At the end of a 1,000-mile voyage from Maine to the Outer Banks in his wood-sparred UK Potter 14, Potter Gus, Peter Cash began seeing odd navigation aids, this one in North Carolina’s Core Sound.

More Words on Electrification

I have read through the reader letters in response to your question about electric propulsion and I want to offer one more point that I think was addressed only tangentially in those letters.

If I’m caught off a lee shore in a squall (or worse, a gale that didn’t stick to the forecast script), I want to know that I have sufficient power reserves to claw my way out of danger. An electric motor with an hour’s capacity is fine for getting in and out of the slip, but sailors don’t set up our boats for average, predicted conditions. The key to safety is to be prepared for the outliers. Our rigging is not rated just for average winds, and we have reef lines in our sails that we may never use. When the situation gets tense, I want to have an over-engineered boat that I can count on. At this point for me, that still means an iron genny with a big tank of fuel and redundant filter systems.
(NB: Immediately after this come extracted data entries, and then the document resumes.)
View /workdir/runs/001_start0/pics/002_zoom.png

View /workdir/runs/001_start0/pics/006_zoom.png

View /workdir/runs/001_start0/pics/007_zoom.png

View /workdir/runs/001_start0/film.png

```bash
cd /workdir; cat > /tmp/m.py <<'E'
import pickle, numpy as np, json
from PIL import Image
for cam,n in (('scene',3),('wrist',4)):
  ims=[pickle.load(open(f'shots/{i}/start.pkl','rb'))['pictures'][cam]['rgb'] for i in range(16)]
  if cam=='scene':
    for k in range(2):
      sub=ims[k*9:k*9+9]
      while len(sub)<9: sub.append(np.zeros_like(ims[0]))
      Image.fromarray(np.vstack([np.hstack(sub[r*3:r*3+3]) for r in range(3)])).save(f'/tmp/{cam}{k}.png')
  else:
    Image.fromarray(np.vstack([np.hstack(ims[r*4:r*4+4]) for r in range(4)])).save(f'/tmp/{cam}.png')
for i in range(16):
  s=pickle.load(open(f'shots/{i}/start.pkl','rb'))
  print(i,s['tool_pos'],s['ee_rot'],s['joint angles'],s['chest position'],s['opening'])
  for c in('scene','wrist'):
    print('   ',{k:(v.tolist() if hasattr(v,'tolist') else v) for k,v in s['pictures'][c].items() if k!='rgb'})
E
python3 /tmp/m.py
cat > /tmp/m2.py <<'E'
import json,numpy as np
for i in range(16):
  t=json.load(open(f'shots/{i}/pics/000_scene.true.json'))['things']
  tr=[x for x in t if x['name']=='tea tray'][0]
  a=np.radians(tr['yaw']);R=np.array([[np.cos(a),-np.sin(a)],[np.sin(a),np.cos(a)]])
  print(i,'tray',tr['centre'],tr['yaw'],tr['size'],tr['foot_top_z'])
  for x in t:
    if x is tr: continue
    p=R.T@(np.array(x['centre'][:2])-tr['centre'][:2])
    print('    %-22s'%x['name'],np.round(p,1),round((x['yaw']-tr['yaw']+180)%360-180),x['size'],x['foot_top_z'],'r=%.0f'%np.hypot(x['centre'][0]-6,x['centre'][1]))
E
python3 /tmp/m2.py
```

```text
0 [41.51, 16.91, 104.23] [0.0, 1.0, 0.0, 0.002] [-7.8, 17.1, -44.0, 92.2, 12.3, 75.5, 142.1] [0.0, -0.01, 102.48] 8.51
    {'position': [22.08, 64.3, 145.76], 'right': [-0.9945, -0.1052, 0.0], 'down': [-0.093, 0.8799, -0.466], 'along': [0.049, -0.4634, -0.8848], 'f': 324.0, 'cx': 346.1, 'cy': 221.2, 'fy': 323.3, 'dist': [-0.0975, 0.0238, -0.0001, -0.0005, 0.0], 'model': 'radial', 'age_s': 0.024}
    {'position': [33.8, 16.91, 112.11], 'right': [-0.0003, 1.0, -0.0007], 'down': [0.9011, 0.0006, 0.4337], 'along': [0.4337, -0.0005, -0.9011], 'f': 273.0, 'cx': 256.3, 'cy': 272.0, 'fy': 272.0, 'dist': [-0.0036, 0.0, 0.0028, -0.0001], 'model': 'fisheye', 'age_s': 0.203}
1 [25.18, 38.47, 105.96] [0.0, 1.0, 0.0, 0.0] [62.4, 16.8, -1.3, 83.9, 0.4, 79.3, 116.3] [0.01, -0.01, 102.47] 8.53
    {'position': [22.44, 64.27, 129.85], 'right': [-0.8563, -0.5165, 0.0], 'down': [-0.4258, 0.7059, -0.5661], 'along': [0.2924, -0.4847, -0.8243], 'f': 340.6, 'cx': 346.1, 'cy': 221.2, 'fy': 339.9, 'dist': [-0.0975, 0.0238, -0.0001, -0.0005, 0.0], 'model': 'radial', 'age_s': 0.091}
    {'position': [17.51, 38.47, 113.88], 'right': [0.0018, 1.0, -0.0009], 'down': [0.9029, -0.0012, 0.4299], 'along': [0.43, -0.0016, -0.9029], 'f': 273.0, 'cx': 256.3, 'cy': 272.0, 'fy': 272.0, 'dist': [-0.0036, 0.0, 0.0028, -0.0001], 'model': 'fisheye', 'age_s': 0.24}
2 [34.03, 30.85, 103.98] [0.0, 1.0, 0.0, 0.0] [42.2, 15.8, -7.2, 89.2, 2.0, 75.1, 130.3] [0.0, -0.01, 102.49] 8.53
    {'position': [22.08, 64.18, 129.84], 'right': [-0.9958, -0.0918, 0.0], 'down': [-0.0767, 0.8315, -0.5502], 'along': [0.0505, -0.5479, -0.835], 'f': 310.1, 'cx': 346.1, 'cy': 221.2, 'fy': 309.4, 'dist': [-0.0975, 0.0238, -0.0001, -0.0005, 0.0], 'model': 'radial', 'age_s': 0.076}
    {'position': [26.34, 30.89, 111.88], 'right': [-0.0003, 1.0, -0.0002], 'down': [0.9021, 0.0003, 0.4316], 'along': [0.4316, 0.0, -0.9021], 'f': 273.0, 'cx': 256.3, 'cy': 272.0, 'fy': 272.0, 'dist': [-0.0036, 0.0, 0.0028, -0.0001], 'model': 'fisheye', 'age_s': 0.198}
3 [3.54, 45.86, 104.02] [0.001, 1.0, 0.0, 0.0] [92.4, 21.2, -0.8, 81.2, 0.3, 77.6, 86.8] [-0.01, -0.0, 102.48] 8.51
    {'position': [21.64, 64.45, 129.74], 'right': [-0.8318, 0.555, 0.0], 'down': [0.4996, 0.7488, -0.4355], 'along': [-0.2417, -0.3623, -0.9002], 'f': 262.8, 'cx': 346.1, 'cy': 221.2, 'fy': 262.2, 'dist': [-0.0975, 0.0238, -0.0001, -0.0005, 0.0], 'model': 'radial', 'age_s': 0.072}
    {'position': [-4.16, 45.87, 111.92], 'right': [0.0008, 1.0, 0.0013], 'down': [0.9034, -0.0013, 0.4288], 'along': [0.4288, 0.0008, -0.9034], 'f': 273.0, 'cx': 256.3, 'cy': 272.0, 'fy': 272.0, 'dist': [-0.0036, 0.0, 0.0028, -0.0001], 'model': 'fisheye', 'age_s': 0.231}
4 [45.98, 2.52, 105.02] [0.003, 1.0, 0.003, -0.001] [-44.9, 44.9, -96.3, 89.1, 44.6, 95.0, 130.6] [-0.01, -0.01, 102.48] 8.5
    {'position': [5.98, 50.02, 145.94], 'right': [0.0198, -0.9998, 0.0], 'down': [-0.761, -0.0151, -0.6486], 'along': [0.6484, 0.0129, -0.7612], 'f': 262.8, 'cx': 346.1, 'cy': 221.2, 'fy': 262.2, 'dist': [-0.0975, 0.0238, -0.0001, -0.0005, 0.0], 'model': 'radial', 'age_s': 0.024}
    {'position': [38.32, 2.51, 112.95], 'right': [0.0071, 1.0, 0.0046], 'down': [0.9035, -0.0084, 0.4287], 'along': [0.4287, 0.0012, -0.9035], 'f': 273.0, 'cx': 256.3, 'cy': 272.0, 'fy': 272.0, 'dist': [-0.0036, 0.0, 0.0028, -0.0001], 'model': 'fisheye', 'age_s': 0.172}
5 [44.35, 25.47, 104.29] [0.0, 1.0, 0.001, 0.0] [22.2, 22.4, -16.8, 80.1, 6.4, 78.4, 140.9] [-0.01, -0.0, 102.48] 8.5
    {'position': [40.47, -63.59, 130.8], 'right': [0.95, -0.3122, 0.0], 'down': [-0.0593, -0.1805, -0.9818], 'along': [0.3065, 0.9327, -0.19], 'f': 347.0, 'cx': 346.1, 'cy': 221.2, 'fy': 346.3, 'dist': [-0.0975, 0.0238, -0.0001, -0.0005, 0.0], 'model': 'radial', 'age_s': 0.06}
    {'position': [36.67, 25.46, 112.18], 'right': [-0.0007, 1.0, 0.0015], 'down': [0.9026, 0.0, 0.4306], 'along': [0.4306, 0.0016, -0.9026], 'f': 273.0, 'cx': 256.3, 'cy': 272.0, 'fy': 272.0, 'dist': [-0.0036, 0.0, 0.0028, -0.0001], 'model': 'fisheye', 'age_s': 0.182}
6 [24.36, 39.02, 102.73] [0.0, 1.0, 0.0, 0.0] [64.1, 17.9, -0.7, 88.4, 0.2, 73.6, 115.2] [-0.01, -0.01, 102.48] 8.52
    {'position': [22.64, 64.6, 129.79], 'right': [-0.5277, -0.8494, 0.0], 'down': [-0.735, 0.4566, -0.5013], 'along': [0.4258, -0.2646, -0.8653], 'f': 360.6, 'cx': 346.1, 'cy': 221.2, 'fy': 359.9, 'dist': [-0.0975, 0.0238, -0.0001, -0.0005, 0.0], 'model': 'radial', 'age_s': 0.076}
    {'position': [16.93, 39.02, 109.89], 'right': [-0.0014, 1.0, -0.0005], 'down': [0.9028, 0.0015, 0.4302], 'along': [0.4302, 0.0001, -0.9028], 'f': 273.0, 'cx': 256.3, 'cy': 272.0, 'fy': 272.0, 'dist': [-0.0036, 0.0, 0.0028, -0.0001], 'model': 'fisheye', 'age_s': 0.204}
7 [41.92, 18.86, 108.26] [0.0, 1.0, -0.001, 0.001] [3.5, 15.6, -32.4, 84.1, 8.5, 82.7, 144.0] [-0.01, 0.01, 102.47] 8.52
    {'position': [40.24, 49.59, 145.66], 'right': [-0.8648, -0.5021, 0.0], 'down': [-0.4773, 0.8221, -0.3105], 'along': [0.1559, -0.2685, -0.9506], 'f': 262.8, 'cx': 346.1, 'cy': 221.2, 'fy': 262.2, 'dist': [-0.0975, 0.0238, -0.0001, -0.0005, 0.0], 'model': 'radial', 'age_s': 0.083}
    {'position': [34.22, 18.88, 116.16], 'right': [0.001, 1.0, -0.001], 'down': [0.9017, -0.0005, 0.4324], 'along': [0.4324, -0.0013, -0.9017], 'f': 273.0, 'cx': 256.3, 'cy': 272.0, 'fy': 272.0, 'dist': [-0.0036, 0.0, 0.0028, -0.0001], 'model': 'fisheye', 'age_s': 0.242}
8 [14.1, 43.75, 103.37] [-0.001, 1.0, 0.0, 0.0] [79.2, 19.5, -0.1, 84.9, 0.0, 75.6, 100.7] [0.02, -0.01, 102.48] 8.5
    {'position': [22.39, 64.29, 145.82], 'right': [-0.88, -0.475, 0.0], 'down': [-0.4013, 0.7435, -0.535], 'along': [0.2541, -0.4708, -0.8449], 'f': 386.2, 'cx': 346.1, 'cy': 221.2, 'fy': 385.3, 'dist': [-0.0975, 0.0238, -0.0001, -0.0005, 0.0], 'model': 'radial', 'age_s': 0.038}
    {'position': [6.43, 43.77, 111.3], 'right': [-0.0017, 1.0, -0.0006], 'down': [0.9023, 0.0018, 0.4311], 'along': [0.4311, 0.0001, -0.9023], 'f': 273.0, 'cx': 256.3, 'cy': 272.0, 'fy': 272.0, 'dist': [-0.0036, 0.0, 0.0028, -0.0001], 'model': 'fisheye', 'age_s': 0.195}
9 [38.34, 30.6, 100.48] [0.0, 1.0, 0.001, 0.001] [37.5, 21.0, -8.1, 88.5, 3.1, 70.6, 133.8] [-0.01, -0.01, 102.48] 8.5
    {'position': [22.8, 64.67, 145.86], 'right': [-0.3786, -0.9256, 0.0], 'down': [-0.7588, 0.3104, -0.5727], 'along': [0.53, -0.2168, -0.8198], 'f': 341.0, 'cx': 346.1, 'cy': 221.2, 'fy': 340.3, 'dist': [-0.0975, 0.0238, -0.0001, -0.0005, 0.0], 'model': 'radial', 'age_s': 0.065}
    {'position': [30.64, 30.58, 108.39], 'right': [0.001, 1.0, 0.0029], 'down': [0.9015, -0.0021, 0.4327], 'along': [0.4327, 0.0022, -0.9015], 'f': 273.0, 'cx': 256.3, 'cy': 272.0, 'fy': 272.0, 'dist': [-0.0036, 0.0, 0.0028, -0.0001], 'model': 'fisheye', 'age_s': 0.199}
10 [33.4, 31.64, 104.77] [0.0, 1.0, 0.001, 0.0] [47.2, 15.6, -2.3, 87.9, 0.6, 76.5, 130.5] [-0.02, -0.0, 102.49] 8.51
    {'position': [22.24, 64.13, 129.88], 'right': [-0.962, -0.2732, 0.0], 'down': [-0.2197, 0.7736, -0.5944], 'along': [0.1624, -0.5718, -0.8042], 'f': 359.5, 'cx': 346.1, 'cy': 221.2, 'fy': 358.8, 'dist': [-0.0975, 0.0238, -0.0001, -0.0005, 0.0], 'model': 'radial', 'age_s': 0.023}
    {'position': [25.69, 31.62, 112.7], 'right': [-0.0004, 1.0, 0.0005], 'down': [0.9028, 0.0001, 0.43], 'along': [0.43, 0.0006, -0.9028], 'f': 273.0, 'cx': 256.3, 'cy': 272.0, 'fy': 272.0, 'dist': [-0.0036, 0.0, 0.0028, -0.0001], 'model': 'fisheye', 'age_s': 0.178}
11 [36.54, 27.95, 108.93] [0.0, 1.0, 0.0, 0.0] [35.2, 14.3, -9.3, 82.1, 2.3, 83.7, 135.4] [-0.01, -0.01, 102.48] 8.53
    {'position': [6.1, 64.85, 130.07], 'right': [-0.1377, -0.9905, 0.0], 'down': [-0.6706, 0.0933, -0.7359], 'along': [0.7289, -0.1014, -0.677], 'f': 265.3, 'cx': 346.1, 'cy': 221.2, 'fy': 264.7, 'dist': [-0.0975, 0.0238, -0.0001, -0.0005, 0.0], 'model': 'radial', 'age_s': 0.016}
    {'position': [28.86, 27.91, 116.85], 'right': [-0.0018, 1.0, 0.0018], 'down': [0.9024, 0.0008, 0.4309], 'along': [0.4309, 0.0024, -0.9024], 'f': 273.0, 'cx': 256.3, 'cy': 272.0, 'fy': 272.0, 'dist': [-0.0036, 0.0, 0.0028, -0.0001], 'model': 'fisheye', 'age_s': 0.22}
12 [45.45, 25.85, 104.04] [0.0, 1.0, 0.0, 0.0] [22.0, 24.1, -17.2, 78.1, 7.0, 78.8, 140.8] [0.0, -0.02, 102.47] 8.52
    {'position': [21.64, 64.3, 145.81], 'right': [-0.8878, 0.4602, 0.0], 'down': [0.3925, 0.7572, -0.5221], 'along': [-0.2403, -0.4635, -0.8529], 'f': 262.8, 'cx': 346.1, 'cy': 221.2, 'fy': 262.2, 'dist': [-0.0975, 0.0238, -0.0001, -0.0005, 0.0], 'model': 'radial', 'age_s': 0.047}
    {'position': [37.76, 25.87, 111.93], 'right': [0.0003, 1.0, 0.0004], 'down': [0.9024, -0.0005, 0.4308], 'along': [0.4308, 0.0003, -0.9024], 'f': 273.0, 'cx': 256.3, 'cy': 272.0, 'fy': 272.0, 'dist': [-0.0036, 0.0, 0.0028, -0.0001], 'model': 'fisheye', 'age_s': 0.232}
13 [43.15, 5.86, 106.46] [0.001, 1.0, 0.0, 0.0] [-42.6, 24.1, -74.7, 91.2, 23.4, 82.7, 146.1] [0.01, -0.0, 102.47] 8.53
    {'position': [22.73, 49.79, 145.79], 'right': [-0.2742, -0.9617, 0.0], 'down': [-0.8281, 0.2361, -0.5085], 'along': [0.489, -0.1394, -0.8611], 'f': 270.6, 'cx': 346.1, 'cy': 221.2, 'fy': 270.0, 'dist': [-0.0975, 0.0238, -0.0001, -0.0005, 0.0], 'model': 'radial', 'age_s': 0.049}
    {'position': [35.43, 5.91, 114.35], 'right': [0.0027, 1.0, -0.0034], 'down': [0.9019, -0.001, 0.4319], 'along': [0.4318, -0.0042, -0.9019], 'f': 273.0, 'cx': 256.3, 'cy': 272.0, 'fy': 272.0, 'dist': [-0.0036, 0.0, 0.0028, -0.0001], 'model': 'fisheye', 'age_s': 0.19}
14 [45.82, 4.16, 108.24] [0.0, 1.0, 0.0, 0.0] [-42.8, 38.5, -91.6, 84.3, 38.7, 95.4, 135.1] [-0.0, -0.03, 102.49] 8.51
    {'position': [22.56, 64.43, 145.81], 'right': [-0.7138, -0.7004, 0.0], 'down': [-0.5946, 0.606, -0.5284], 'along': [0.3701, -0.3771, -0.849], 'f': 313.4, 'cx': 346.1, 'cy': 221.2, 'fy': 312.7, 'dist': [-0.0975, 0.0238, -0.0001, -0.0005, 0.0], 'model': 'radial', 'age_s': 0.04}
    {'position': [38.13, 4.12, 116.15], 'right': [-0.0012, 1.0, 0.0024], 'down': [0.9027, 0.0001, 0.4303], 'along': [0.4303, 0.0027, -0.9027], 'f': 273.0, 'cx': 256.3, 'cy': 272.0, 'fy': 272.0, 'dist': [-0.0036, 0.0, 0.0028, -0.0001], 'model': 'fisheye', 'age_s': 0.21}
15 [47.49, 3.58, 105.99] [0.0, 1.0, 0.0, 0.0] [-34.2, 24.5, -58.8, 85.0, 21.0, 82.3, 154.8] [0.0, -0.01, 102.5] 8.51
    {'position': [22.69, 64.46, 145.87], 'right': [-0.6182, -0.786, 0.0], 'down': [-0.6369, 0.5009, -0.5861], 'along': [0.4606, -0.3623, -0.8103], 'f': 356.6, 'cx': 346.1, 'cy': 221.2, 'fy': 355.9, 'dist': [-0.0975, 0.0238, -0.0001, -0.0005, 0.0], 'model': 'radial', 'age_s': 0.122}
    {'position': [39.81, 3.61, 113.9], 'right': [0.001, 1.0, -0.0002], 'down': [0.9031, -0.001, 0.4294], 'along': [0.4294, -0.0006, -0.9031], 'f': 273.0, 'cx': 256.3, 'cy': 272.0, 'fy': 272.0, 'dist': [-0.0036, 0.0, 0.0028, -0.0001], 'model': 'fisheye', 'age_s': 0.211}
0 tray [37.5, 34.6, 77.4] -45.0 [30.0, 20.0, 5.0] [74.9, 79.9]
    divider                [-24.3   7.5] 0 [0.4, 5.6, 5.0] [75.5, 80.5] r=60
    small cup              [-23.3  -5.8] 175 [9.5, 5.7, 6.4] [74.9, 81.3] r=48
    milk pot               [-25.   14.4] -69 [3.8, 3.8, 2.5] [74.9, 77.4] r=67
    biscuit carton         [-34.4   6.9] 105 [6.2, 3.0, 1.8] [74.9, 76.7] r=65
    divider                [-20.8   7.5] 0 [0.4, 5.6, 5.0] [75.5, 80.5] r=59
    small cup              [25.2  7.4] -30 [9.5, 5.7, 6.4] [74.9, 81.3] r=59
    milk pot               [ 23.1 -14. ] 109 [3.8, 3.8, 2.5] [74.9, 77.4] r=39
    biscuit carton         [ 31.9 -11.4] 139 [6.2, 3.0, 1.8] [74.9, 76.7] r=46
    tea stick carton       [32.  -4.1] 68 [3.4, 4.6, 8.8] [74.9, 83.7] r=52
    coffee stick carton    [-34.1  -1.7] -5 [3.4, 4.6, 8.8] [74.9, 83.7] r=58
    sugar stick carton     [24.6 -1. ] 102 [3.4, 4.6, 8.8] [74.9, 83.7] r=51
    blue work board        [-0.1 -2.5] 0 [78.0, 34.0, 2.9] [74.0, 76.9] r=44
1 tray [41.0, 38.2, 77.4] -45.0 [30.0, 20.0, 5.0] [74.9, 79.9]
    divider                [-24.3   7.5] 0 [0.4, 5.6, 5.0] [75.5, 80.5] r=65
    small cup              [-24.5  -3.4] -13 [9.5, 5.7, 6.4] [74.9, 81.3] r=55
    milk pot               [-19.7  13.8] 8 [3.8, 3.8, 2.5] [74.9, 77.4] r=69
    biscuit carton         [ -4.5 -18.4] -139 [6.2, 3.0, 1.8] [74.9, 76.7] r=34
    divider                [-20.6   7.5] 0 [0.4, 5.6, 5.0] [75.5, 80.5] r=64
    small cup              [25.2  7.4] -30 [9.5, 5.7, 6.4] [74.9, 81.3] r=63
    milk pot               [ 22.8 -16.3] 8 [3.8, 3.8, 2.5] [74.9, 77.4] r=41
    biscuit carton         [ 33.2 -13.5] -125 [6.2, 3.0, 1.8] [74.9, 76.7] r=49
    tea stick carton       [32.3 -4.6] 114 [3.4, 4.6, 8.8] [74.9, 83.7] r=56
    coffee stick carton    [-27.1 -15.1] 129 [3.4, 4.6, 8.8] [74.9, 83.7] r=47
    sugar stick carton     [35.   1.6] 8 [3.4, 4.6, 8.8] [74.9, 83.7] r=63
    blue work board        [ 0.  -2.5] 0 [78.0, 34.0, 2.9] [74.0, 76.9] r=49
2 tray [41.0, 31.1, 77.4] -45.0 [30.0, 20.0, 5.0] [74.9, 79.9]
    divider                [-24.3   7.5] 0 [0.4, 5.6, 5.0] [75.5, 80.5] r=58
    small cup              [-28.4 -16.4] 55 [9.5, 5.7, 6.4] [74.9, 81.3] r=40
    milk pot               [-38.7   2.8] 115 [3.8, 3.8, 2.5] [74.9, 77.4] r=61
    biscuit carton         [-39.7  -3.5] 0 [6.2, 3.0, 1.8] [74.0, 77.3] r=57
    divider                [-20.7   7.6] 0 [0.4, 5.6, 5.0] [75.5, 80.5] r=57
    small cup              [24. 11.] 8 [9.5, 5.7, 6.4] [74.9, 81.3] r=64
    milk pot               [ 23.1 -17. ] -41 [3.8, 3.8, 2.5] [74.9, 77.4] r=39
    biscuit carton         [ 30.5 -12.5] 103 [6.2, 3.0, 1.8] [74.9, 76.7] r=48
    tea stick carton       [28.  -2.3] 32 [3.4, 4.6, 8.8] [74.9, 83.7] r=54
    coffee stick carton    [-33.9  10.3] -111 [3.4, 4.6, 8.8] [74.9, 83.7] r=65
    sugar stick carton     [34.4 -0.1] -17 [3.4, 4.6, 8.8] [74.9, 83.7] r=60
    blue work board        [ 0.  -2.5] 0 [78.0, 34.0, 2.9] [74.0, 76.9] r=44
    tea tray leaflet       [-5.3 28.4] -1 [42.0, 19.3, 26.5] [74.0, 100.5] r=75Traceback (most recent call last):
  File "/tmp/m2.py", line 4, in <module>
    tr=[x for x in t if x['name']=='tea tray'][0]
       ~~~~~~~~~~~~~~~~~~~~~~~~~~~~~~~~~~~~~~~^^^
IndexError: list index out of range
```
—Alfred Poor, 1973 Tartan 34C #288, Jambalaya

Thanks Alfred, yes to all. And for offshore sailors especially, redundancy and self-sufficiency and over-capacity are all accepted maxims. But where do you draw the line? We think it’s okay set sail without “an iron genny with a big tank of fuel,” so long as you’re setting sail knowing you don’t have an iron genny and a big tank of fuel. When you do, you’re likely to sail differently, with that limitation in mind. Just based on our anecdotal knowledge of case histories, we don’t think that insufficient power or the inability to power for a long enough duration is the cause of most lee-shore wrecks (and we acknowledge that that’s just a single example you used to make your point). Empirically, we know sailing with just in-and-out-of-the-harbor-capacity electric propulsion can be done safely and reliably. Case in point, Webb Chiles recently finished sailing around the world in a Moore 24 with a Torqeedo outboard (about 3 horsepower, full-throttle run time of maybe 20 minutes) as his only means of non-sail propulsion. Also, as we hope to reveal in the May/June issue of Good Old Boat, electric propulsion has come a long way (and still has a long way to go) and some of the most common systems are hybrid systems that keep diesel as part of the equation, and provide plenty of runtime (when needed) to get you off that lee shore in a gale. Stay tuned.

Michael Robertson

The Cost of Keeping Her Someplace

View of NYC skyline from Liberty Landing Marina

 

Last month, I put it to readers about the cost of keeping a boat in a slip or mooring, about how that cost might differ (dramatically) geographically. I was prompted to ask because I’d recently been shocked to learn from a reader that it would cost at least $9,000 to keep a 38-foot sailboat in a slip in New England for a single 6-month sailing season—provided that sailor could even find a slip. To add insult to injury, that cost did not include electricity. I related my own slip- and mooring-fee experiences over the past couple of decades, and I wanted your take.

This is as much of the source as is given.